In the dissipation of the last night's fog over Boulder Creek a man sits on, not at, a picnic table, looking down over the small gully that divides his current home–the Lodge at Nederland–from the multi-colored facades of "downtown".

To call it a downtown would be quaint. Downright cute, actually, though certainly on this morning a haze of high mountain mist and the remnant echoes of a seedier last night only now just seem to fade away.

The man on the picnic table and his cigarette, accompanied by a small ceramic cup of hotel coffee, assume they are alone, and enjoy at least some few minutes of that first thing in the morning as if.

Boulder Creek rustles to divide The Lodge at Nederland from First Street.
Boulder Creek rustles to divide The Lodge at Nederland from First Street.

As hotels tend to do, though, another guest emerges from within to find himself aboard the smoking deck. Tall, thick with burl, looking of a working man for certain, and with that angst of a dead in his eye that makes you wonder if he was simply still groggy from sleep or a stone cold ass beater.

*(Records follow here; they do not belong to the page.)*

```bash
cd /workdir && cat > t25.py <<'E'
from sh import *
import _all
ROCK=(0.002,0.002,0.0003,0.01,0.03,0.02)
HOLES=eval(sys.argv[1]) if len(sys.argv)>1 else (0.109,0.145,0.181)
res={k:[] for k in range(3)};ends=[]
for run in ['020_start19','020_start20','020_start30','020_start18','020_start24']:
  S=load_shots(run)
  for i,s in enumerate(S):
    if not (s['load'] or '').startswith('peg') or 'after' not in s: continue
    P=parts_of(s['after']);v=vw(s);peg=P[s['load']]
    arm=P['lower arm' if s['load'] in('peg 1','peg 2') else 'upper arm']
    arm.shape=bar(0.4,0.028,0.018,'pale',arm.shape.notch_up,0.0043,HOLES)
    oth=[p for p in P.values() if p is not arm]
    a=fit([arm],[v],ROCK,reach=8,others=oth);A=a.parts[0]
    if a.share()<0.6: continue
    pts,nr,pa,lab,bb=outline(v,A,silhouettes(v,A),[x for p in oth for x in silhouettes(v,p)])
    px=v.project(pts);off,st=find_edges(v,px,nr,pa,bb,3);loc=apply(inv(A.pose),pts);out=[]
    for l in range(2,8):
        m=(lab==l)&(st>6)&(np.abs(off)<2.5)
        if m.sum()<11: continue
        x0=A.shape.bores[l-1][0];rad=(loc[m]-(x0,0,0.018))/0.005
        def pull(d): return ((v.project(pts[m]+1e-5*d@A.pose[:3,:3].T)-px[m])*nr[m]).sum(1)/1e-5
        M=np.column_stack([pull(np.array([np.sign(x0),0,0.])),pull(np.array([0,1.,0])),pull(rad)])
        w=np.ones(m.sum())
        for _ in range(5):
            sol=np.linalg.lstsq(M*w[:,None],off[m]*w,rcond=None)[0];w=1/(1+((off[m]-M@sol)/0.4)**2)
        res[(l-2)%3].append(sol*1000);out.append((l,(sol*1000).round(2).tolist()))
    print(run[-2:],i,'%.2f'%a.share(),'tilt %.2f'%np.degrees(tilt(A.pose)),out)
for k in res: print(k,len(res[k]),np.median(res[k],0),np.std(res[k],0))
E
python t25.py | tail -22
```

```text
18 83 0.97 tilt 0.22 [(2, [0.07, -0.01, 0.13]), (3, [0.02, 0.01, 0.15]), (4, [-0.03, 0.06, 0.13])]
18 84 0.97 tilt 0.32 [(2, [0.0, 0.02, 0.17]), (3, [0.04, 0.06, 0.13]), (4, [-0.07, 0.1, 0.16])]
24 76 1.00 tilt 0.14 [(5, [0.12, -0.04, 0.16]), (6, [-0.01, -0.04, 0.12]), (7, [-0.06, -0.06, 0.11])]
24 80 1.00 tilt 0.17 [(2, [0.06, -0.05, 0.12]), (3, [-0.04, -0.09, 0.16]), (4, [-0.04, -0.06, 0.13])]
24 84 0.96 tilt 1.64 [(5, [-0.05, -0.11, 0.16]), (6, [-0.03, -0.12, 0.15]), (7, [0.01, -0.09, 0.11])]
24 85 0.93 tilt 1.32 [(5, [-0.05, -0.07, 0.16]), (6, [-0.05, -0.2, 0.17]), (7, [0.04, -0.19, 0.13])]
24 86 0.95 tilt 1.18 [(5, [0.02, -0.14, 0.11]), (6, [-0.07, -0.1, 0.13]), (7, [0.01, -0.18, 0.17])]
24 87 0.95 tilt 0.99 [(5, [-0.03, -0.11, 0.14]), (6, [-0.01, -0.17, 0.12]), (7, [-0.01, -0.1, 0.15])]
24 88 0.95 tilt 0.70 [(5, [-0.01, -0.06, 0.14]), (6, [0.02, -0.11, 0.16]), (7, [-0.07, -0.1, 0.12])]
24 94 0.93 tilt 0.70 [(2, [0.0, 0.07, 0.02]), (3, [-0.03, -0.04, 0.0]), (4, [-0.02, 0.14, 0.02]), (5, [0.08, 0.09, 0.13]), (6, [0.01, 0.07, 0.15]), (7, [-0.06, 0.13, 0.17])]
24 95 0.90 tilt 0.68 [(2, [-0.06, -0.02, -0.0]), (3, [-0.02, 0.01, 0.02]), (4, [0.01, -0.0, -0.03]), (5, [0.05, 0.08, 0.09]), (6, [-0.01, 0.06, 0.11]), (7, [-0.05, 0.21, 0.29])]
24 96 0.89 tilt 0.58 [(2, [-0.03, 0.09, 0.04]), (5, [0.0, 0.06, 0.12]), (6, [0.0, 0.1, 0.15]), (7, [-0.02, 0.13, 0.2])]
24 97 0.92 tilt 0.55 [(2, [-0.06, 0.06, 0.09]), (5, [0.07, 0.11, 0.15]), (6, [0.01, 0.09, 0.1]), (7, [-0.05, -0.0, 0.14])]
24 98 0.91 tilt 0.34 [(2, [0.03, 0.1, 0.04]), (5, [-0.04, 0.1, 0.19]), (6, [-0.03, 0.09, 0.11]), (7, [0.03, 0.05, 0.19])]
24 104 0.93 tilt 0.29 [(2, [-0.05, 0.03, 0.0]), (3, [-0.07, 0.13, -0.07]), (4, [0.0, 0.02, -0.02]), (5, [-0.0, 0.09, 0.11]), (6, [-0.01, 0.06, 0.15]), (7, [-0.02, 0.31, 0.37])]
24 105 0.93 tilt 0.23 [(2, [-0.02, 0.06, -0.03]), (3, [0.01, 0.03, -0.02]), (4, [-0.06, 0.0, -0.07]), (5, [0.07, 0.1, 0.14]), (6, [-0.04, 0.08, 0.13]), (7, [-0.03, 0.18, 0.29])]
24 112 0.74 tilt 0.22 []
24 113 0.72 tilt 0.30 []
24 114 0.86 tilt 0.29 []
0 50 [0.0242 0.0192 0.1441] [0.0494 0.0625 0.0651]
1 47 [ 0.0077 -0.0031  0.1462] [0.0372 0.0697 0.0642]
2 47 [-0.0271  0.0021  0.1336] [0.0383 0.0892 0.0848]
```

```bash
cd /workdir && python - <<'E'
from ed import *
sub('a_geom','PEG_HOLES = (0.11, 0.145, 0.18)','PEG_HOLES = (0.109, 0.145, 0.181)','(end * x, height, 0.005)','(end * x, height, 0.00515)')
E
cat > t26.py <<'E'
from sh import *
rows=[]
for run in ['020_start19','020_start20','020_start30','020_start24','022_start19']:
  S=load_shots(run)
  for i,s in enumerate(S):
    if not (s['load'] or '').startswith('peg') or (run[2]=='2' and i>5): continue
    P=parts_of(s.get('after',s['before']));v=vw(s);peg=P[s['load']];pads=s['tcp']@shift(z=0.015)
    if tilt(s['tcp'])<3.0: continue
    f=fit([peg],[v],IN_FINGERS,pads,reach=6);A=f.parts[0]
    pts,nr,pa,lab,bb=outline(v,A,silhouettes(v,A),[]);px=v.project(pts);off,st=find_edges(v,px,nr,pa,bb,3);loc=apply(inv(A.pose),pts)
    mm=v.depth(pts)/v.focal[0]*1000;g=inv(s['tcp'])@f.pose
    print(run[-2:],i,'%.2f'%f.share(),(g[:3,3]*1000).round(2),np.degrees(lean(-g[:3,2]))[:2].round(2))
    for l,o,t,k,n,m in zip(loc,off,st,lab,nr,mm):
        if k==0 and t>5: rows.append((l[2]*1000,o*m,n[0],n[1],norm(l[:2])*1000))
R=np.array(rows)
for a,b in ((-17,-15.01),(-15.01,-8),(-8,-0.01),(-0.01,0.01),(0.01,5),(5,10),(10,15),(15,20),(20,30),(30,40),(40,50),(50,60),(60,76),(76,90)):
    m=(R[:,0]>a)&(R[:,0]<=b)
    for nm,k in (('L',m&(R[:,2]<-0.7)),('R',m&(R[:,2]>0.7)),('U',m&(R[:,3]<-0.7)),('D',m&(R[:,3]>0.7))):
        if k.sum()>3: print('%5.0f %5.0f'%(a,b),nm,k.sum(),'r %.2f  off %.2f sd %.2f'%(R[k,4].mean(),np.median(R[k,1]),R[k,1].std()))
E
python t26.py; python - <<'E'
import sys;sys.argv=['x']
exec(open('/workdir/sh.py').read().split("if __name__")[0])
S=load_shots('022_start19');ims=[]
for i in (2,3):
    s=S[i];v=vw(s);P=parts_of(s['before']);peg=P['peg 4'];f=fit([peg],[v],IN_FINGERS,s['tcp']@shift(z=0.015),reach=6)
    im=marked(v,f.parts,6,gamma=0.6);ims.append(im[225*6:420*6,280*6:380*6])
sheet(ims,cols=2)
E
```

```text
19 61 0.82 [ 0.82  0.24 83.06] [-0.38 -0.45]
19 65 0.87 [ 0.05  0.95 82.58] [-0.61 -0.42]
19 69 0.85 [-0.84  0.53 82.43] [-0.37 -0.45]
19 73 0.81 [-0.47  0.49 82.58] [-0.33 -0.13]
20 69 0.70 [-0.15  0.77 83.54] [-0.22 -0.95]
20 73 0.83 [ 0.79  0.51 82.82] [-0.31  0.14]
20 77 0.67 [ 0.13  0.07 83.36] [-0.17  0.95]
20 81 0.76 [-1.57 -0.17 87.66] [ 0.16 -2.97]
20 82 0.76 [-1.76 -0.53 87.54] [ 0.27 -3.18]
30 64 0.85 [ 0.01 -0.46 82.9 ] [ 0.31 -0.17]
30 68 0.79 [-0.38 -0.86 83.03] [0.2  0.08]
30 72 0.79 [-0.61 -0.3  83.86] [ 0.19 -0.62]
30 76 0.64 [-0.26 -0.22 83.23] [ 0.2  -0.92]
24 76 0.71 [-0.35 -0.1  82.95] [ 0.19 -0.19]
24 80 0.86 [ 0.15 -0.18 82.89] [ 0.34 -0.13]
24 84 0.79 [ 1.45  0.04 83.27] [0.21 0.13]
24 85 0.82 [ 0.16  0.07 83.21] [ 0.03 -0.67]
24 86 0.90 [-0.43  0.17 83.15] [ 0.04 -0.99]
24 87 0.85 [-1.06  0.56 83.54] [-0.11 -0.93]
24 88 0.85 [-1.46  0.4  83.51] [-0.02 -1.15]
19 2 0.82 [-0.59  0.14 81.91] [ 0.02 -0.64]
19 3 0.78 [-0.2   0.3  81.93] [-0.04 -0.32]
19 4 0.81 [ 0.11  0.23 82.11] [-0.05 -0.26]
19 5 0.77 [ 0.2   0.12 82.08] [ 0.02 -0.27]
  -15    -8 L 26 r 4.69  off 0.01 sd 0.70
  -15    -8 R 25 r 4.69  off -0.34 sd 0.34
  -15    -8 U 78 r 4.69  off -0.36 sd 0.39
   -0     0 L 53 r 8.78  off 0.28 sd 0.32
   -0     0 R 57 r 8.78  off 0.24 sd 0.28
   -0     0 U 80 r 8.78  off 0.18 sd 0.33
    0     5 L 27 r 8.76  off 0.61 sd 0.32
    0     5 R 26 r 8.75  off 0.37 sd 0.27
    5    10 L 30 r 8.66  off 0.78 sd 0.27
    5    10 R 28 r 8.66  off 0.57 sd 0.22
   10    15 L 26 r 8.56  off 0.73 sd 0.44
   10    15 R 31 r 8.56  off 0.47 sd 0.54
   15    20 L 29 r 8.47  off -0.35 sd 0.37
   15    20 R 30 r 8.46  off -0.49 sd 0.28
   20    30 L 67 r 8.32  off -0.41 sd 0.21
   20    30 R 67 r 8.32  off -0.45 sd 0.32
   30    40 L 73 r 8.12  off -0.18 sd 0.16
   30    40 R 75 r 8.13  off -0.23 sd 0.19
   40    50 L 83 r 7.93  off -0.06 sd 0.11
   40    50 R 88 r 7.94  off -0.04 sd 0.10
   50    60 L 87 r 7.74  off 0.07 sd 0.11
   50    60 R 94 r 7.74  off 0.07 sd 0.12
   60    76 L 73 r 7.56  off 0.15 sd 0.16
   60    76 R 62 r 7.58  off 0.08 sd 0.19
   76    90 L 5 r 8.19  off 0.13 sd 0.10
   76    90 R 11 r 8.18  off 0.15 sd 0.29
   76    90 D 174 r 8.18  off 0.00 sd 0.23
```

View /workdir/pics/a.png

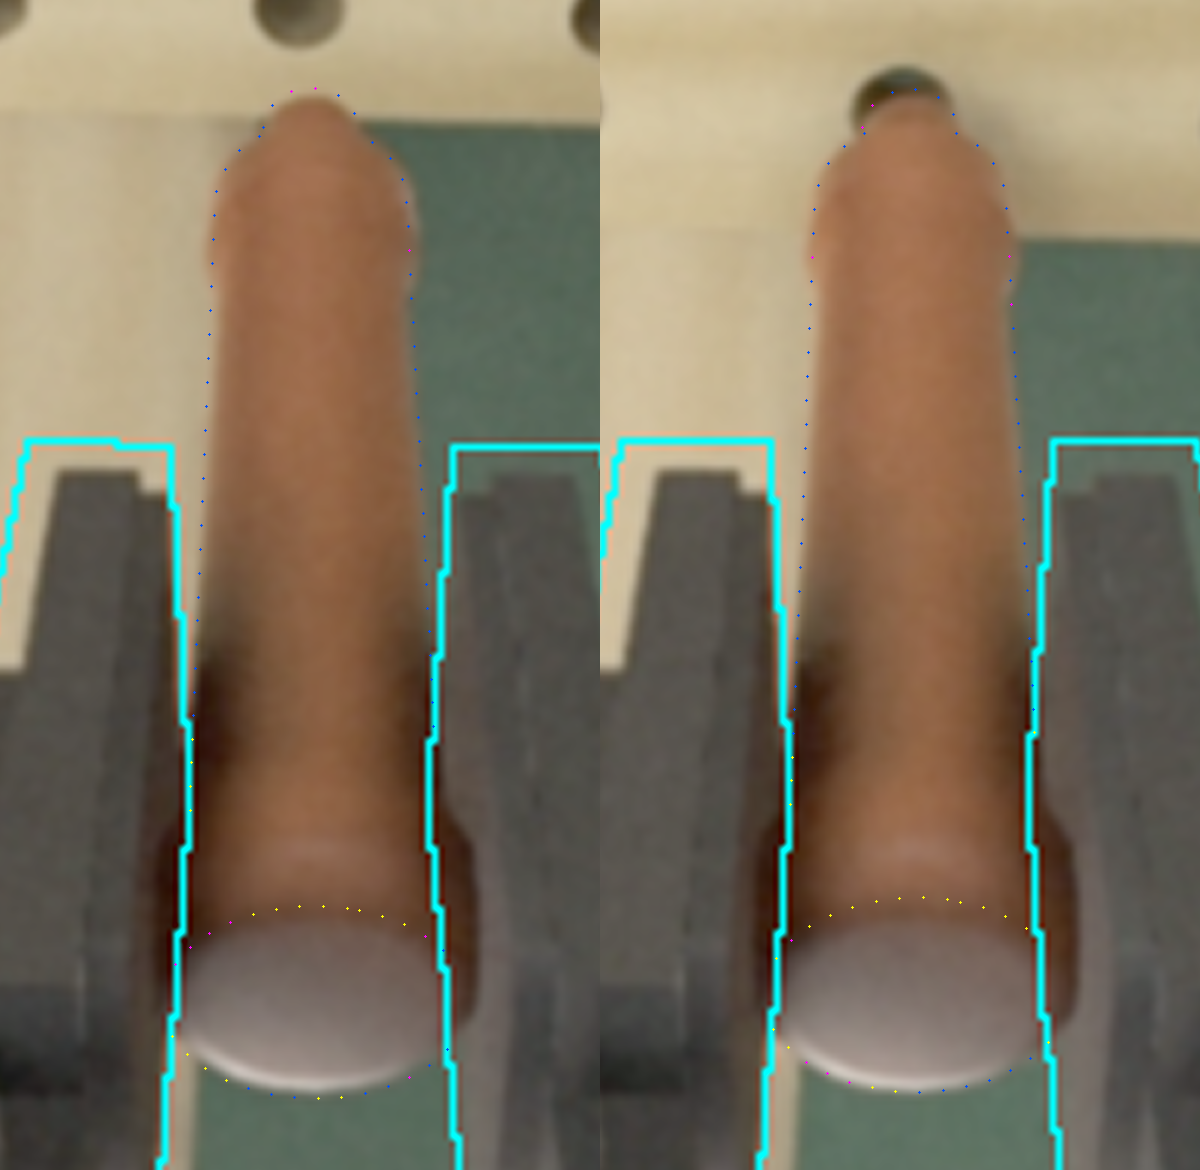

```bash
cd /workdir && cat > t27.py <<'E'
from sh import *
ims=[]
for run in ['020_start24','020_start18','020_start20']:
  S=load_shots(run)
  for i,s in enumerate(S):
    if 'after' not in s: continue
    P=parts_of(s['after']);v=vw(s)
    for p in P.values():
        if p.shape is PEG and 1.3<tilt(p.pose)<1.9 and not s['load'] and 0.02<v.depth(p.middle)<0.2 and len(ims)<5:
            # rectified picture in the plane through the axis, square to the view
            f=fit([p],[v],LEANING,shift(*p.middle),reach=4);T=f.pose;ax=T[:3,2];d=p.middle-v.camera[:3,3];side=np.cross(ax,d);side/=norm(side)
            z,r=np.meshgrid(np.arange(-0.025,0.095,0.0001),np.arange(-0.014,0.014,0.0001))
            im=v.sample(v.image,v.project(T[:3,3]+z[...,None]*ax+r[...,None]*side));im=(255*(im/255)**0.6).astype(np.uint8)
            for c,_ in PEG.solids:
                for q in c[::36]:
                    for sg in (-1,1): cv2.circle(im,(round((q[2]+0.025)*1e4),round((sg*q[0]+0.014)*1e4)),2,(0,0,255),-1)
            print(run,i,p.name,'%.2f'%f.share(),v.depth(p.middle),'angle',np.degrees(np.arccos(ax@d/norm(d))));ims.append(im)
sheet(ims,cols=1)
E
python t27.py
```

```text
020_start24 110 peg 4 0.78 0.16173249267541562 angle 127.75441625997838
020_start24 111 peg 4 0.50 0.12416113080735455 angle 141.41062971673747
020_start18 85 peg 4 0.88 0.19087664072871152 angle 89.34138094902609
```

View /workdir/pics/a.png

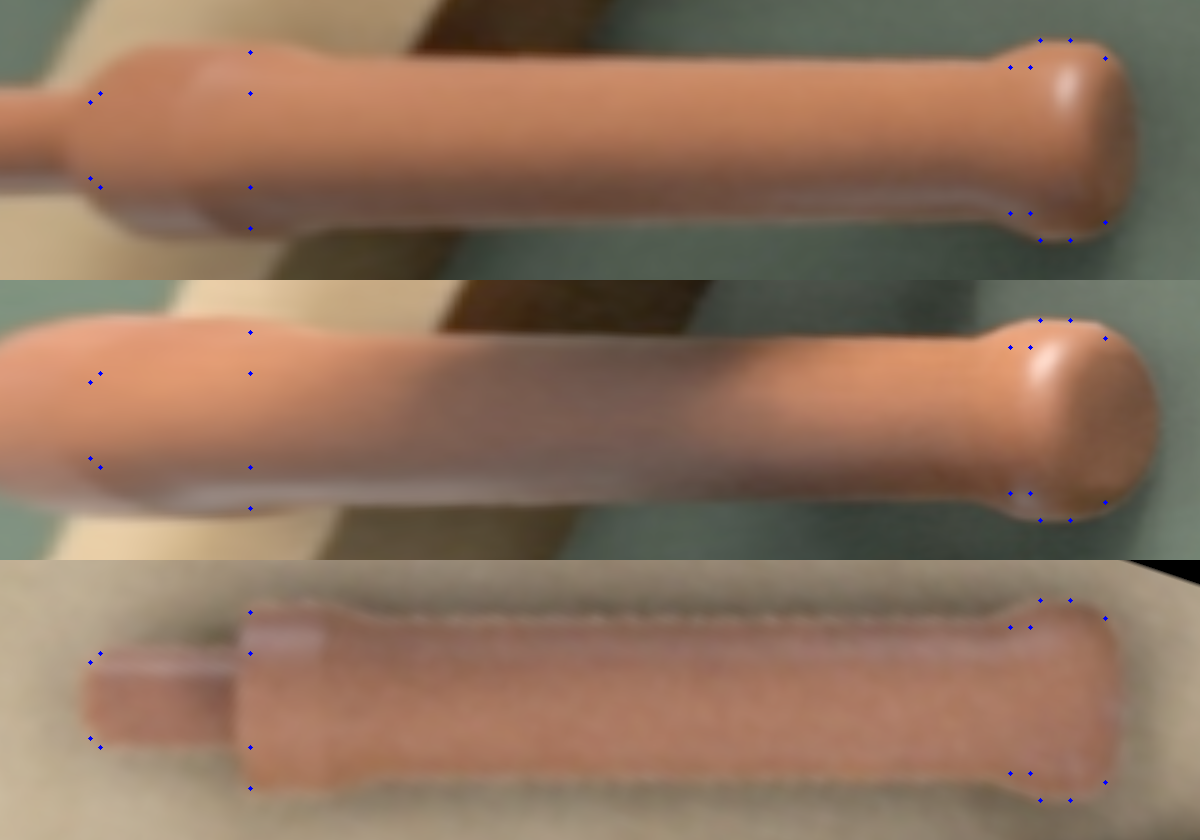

As the proximity between the guest and the man shrinks, the man inhales his cigarette and the guest produces a pack of his own, lights it, and finds himself standing just next to the picnic table.

"How's that morning going?" the guest asks, thick southern accent, some might deem it a redneck slur every word, but the man simply exhales, as if only acting startled, and with a long, uppercut sort of head nod, replies accordingly.

They speak awhile. The guest, Dean it turns out his name is, has recently moved from North Carolina to Nederland, Colorado, on account of a promise of employment. Dean has done tree work in the past, amongst other former roustabout pursuits back home, and somehow has found himself entered into a contract to arrive in town, receive a place to stay, and be paid to fell a few select pines suffering from or threatening to succumb others to beetle infestation. He would then drag the sacrificial downed logs out of the forest by horse.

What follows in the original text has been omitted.